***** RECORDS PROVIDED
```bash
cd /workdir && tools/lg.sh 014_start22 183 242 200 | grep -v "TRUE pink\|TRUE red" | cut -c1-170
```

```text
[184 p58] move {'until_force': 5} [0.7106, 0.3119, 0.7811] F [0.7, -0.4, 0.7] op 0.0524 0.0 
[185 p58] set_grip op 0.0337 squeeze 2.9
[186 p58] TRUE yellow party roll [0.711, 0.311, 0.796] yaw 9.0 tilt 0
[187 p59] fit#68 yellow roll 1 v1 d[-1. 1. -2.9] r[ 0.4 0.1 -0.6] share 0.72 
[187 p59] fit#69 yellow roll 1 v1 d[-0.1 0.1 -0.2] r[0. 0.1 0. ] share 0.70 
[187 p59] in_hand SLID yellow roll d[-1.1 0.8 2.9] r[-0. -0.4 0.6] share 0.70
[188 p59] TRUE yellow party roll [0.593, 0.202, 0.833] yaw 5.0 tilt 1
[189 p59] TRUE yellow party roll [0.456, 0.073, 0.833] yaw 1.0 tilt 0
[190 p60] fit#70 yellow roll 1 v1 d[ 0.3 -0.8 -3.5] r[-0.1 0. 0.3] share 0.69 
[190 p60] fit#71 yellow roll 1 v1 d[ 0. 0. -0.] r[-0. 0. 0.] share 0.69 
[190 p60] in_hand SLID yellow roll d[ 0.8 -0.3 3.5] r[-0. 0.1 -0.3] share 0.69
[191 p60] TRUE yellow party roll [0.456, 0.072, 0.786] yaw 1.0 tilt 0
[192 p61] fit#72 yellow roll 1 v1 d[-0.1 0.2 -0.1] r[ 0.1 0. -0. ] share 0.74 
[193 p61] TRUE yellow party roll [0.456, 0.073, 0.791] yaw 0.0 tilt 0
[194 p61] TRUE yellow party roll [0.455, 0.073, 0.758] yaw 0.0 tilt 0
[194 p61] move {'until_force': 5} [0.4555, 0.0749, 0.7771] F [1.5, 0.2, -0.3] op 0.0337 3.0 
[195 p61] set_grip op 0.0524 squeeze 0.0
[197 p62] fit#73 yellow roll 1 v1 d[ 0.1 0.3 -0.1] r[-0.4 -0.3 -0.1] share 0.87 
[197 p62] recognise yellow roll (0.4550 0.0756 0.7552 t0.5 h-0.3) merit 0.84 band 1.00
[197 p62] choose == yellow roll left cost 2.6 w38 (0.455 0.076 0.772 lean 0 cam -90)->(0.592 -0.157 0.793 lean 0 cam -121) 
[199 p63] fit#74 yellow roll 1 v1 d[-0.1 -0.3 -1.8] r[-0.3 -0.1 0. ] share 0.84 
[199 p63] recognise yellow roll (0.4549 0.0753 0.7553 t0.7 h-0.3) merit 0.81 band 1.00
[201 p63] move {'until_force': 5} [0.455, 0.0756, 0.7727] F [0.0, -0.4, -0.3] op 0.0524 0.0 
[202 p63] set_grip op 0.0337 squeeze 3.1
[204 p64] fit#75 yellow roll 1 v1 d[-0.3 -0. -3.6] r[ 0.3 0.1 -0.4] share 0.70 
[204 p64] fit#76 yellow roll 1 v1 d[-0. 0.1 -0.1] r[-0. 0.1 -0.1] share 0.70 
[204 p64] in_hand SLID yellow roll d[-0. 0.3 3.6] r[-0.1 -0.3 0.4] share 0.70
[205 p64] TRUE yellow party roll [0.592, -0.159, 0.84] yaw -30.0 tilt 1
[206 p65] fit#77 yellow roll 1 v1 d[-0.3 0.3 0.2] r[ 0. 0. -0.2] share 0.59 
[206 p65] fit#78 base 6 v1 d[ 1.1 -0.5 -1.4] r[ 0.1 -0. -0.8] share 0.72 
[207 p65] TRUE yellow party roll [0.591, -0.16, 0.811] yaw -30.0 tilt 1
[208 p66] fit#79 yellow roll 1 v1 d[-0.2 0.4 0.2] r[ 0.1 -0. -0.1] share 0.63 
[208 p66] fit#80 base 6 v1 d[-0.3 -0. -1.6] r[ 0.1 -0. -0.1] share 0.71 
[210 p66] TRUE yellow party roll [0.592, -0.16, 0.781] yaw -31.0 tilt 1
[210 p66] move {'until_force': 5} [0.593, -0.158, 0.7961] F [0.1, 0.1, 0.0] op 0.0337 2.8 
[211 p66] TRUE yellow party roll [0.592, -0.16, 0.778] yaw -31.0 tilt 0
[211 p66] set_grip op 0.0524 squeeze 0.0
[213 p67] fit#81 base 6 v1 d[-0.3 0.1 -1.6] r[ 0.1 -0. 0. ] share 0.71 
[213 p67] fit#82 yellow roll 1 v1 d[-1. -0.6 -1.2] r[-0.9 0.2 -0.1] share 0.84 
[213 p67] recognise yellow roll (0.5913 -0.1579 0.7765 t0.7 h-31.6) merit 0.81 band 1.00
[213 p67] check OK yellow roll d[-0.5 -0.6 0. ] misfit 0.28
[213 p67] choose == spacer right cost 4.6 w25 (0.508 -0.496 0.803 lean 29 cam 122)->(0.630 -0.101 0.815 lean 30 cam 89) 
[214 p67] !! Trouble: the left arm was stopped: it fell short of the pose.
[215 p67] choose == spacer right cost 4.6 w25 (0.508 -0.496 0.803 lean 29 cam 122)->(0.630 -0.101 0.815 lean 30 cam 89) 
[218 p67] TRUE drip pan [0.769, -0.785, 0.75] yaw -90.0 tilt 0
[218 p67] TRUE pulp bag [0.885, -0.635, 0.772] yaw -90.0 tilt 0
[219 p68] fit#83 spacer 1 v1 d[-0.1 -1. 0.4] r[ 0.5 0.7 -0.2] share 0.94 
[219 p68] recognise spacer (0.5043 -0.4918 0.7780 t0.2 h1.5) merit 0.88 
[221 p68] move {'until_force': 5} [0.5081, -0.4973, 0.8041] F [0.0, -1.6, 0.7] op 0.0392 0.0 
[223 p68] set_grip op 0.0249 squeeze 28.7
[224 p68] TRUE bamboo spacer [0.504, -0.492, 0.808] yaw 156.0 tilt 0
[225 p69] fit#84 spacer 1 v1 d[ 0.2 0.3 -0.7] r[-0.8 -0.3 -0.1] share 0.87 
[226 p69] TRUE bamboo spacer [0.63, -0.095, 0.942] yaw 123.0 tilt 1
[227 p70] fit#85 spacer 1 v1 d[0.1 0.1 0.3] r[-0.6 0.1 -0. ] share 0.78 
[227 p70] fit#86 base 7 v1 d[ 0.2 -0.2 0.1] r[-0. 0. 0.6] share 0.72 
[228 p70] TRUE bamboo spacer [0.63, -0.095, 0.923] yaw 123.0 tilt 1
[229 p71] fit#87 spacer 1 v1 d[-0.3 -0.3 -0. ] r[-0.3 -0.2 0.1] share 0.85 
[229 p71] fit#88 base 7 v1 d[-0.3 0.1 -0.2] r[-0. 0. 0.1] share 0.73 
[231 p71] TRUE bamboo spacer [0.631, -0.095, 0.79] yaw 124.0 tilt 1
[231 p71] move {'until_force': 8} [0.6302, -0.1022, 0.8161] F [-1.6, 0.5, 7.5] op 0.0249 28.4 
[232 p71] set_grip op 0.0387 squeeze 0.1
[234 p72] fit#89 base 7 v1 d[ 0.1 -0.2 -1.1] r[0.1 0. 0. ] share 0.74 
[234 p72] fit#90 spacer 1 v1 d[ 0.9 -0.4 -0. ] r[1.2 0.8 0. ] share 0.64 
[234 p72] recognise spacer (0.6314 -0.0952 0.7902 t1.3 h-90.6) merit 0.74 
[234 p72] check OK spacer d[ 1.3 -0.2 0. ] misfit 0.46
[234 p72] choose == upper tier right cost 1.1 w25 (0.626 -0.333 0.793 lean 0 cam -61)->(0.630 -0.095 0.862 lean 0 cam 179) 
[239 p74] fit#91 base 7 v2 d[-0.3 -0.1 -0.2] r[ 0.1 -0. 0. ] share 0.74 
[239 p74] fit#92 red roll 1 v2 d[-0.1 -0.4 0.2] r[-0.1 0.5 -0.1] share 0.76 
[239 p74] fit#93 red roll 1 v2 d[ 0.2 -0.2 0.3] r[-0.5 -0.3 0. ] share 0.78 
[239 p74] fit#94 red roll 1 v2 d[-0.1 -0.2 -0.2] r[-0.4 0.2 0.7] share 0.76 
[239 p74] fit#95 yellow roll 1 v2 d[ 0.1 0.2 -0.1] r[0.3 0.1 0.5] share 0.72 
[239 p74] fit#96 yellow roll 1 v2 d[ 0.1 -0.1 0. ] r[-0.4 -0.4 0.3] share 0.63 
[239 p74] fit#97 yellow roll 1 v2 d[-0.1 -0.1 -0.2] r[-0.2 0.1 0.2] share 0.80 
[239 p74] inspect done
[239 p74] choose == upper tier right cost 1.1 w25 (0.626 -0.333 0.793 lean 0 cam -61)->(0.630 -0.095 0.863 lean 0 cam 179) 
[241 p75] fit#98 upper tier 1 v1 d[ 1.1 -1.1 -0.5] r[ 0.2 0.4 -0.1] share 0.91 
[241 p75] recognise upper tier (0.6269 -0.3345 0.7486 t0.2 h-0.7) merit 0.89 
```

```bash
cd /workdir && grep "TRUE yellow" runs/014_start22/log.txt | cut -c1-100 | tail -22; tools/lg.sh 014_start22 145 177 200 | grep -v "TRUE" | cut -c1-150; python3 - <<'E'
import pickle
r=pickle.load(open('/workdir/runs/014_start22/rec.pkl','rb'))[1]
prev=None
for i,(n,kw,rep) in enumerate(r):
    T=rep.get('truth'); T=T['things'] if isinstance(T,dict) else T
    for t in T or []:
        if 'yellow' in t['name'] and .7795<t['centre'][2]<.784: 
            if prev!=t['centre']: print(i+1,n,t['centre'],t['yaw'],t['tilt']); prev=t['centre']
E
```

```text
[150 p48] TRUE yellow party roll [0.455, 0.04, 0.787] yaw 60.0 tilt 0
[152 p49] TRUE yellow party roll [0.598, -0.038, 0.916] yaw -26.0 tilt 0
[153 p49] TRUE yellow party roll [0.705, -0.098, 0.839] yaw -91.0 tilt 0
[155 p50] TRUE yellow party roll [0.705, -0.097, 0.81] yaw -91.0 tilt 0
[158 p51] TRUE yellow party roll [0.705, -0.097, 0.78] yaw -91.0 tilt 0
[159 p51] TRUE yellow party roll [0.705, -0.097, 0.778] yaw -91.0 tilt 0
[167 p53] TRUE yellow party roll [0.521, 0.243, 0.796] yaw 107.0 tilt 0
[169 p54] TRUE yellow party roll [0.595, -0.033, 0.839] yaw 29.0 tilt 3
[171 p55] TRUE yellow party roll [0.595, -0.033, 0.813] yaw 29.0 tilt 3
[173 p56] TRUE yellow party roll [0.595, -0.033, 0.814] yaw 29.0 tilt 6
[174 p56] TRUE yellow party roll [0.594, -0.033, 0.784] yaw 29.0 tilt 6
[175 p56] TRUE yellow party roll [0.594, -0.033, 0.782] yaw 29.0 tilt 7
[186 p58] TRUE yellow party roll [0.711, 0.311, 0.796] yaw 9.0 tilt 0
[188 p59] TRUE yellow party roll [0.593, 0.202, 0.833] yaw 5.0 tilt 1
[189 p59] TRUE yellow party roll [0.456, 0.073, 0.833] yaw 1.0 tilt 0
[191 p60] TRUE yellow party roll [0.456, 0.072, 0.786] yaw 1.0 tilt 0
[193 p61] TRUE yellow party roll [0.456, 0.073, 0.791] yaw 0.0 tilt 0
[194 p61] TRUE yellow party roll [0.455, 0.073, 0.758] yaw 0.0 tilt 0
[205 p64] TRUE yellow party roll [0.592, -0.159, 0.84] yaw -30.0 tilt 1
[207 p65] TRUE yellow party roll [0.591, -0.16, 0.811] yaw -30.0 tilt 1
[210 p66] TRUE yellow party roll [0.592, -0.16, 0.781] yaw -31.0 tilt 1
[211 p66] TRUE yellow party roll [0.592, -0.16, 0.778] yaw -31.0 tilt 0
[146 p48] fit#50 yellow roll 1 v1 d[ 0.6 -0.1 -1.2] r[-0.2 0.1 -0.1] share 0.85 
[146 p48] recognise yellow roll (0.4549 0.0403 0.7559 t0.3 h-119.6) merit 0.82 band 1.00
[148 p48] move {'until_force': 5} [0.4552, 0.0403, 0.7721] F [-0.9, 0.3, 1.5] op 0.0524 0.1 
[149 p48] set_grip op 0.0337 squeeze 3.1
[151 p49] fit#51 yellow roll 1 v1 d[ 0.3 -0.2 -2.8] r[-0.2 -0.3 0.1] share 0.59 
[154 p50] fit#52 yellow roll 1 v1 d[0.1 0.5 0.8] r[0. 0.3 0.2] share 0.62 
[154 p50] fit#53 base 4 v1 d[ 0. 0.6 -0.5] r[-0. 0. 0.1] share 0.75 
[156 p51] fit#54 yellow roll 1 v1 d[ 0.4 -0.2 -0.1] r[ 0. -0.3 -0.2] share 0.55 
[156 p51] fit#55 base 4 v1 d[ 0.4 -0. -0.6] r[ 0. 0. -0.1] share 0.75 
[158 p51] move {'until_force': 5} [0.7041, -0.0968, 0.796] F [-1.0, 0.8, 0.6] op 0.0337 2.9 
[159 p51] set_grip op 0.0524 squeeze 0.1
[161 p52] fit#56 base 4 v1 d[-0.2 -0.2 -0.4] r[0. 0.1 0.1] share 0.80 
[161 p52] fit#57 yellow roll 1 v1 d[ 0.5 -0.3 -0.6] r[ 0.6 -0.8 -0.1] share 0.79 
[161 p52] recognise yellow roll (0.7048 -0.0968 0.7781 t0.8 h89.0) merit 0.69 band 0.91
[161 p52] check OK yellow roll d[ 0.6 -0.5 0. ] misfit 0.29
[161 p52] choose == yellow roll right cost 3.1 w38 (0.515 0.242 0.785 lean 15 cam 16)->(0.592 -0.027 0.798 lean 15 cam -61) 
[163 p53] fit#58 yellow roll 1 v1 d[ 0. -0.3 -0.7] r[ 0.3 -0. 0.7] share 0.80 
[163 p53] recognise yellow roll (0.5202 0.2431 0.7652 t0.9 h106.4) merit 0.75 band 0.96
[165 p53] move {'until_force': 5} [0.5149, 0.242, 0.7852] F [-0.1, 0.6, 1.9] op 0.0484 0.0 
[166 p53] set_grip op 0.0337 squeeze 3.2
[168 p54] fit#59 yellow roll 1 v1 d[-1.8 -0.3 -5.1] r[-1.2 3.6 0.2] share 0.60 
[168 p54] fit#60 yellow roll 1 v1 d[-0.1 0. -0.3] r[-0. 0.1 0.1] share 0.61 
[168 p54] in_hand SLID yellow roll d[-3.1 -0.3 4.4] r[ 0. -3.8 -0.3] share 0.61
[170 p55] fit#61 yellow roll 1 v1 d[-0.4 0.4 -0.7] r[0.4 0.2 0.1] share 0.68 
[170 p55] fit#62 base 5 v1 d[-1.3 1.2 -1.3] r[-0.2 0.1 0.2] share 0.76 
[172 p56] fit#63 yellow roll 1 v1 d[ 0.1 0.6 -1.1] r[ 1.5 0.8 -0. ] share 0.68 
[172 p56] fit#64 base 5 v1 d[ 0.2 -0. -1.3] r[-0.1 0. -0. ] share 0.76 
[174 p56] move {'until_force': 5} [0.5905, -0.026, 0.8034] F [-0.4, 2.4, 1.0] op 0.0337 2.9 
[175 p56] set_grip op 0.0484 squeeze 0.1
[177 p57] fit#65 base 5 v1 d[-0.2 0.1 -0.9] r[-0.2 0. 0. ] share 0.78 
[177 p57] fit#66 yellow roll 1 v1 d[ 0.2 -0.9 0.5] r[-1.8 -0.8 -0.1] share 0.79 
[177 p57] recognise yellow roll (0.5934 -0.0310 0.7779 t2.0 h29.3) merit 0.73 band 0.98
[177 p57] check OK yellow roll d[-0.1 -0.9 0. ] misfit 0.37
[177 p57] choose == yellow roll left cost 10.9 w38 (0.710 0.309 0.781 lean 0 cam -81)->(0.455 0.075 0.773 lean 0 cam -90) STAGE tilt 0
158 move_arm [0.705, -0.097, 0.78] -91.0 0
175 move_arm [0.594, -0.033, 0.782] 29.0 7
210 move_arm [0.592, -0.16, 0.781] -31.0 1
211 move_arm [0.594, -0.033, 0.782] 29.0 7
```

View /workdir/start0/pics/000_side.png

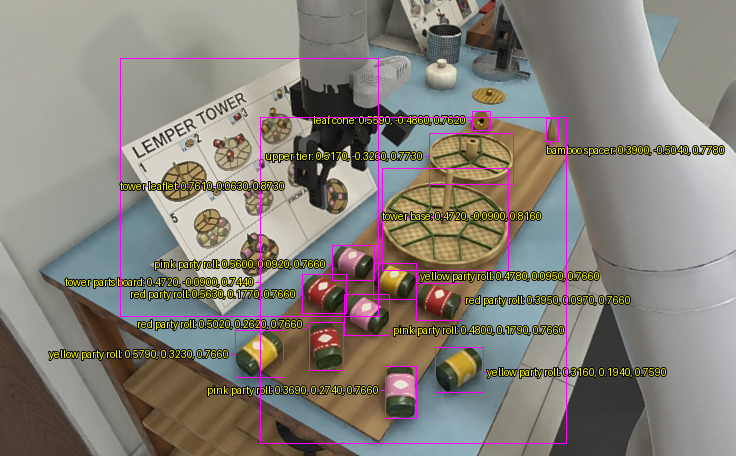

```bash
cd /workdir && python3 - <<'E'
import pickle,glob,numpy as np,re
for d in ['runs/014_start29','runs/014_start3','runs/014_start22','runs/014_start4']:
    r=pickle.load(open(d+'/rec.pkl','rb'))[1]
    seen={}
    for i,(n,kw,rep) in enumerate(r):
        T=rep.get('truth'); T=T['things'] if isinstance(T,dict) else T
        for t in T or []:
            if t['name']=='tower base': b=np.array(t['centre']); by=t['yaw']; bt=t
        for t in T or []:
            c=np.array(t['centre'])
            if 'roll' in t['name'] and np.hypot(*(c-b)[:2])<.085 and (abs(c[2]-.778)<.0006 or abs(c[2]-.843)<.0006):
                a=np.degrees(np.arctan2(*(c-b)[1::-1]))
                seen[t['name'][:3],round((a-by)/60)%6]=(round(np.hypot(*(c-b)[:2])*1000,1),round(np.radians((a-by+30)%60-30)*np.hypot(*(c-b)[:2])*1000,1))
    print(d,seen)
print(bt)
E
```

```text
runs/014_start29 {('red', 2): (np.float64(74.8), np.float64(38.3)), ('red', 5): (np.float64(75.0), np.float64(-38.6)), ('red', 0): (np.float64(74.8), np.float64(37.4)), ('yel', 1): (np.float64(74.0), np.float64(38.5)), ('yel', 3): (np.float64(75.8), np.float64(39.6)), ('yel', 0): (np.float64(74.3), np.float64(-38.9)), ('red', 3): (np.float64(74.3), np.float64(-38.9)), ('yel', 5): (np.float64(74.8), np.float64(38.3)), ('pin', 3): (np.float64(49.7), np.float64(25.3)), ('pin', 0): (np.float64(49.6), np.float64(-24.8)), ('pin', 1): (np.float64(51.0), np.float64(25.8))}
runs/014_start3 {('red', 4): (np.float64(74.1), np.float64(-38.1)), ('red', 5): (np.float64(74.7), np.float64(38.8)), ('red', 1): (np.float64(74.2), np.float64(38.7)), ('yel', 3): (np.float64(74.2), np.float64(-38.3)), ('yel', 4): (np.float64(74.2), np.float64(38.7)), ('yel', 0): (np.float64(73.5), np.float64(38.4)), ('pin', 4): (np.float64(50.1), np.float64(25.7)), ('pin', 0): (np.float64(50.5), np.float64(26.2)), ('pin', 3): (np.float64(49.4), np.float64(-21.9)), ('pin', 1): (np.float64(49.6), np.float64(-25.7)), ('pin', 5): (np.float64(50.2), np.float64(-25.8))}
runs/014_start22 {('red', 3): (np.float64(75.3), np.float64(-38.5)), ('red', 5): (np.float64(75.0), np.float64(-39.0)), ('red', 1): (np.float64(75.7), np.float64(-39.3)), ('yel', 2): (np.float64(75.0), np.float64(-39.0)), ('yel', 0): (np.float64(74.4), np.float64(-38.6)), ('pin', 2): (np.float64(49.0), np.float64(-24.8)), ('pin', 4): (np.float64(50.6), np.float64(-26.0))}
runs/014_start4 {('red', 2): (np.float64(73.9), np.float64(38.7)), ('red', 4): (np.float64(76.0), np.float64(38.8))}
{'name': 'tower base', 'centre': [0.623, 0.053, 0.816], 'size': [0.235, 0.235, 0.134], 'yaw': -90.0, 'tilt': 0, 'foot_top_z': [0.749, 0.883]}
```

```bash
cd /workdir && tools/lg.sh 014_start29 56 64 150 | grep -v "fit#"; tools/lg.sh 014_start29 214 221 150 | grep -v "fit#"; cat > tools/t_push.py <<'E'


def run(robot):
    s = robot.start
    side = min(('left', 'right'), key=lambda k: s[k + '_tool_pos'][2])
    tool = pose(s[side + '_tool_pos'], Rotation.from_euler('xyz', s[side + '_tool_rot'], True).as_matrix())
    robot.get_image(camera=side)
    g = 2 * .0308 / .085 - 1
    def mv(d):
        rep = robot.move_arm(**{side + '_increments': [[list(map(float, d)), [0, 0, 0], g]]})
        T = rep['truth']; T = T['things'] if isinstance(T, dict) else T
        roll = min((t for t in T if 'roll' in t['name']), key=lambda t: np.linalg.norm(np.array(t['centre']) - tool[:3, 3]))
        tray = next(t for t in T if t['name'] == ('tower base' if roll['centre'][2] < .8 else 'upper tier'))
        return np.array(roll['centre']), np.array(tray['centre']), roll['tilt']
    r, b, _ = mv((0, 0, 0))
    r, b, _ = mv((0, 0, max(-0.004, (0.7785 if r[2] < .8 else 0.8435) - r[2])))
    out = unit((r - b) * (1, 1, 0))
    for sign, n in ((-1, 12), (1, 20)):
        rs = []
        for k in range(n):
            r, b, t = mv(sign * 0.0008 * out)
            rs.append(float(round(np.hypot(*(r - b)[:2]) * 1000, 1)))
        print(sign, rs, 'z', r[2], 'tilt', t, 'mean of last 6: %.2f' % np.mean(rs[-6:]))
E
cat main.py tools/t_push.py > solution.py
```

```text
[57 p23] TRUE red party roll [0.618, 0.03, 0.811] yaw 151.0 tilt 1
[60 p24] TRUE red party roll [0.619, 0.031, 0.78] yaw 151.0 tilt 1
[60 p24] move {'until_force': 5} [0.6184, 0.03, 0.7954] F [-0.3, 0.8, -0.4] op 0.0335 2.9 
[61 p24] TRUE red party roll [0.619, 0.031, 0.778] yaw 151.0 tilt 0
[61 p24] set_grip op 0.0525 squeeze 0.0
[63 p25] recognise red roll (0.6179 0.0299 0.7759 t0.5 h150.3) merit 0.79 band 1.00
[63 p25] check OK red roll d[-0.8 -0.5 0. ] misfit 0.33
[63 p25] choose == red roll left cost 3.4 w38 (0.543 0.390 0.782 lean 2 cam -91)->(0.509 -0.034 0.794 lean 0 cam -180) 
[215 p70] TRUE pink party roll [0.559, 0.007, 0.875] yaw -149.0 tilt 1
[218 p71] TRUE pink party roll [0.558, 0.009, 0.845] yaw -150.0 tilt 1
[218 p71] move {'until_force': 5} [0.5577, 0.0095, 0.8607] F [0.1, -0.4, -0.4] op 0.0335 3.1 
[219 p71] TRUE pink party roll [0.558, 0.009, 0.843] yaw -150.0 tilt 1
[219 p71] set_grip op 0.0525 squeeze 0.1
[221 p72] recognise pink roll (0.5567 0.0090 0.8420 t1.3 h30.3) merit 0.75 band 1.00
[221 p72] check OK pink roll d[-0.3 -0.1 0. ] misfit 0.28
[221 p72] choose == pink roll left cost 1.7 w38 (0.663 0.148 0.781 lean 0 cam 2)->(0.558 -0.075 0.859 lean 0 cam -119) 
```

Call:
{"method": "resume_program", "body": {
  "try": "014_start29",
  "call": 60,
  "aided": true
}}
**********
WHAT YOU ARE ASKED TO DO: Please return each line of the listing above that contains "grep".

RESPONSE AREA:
cd /workdir && tools/lg.sh 014_start22 183 242 200 | grep -v "TRUE pink\|TRUE red" | cut -c1-170
cd /workdir && grep "TRUE yellow" runs/014_start22/log.txt | cut -c1-100 | tail -22; tools/lg.sh 014_start22 145 177 200 | grep -v "TRUE" | cut -c1-150; python3 - <<'E'
cd /workdir && tools/lg.sh 014_start29 56 64 150 | grep -v "fit#"; tools/lg.sh 014_start29 214 221 150 | grep -v "fit#"; cat > tools/t_push.py <<'E'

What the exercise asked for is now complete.